When thinking about questions along these lines, I always try to remember the bent-bond description of ethylene. In all aspects related to physical reality (structure, electron distribution, etc.) the bent bond model pictured below on the right is equivalent to the pi model shown on the left (at least within the scope of all measurements made to date).
![enter image description here](https://cdn.statically.io/img/i.sstatic.net/IJHl0.gif)

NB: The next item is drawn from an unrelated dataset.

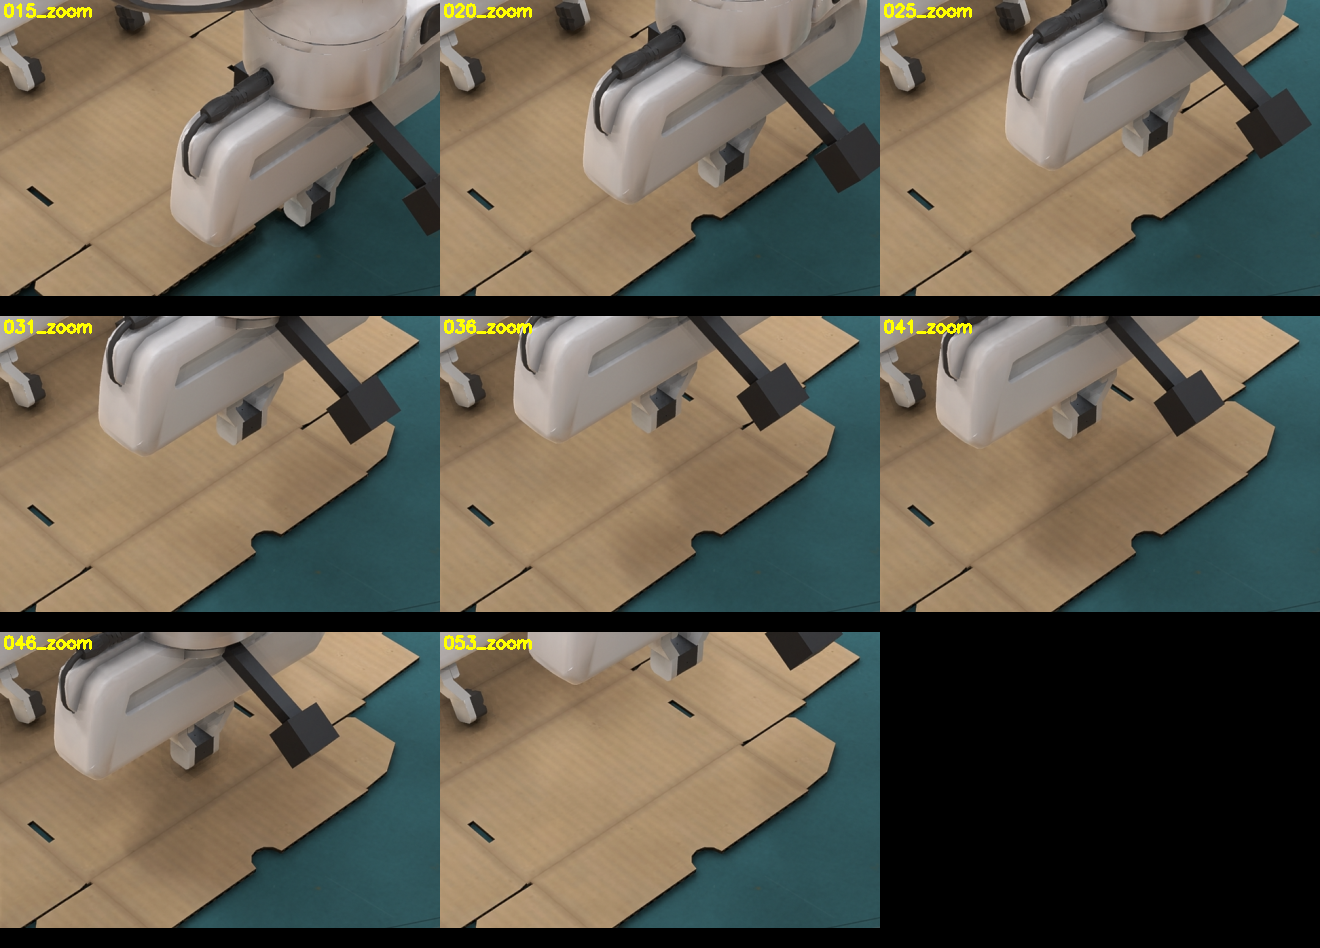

The "nice" thing about the bent bond model is that it casts ethylene as a highly-strained, two-membered ring. When wouldn't releasing this strain and forming sigma bonds be an energy lowering process. Aside from conjugated examples, I think that transformation of a strained, ethylenic system to a saturated, sigma-bonded system would always be energy lowering.
EDIT: Further Thoughts
Instead of analyzing hydrogenations or other reactions where the starting material and product have a different number of atoms, let's consider the following isomerization reaction.
![enter image description here](https://cdn.statically.io/img/i.sstatic.net/6qCcj.jpg)
Thermodynamically, cyclohexane is the most stable $\ce{C6H12}$ isomer in this series by a significant margin. All we've done is convert a C-C pi bond into a C-C sigma bond and convert 3 $\ce{C(sp^2)-H}$ bonds into 3 $\ce{C(sp^3)-H}$ bonds. Which (at least as I read it) was the OP's premise. So I would say that, in carbon-hydrogen systems, pi bonds generally prefer to transform into sigma bonds, as pi bonds are inherently destablilized due to poor overlap (pi model) or strain (bent bond model).
That said, I retract what I wrote above that carbon-carbon pi to sigma transformations would "always" be energy lowering. Consider the photolysis of benzene to produce dewar benzene, prismane and benzvalene. These conversions are examples where one or more pi bonds have been converted to one or more sigma bonds and the reaction is not energetically (thermodynamically) favorable.
![enter image description here](https://cdn.statically.io/img/i.sstatic.net/HqKky.png)
The products are much less stable (due to the strain in the small rings that have been created) than the starting benzene. Because of these relative stabilities, the forward reaction does not occur thermally (in fact, thermally, each of those 3 products will revert to benzene), but by pumping in excess energy photochemically, the transformation can be brought about.
To summarize, I would maintain that generally, in model, carbon-hydrogen systems, ethylenic linkages are destabilized (due to poor overlap in the pi model, or strain in the bent bond model) and will thermodynamically prefer to exist as thermodynamically more-stable saturated linkages.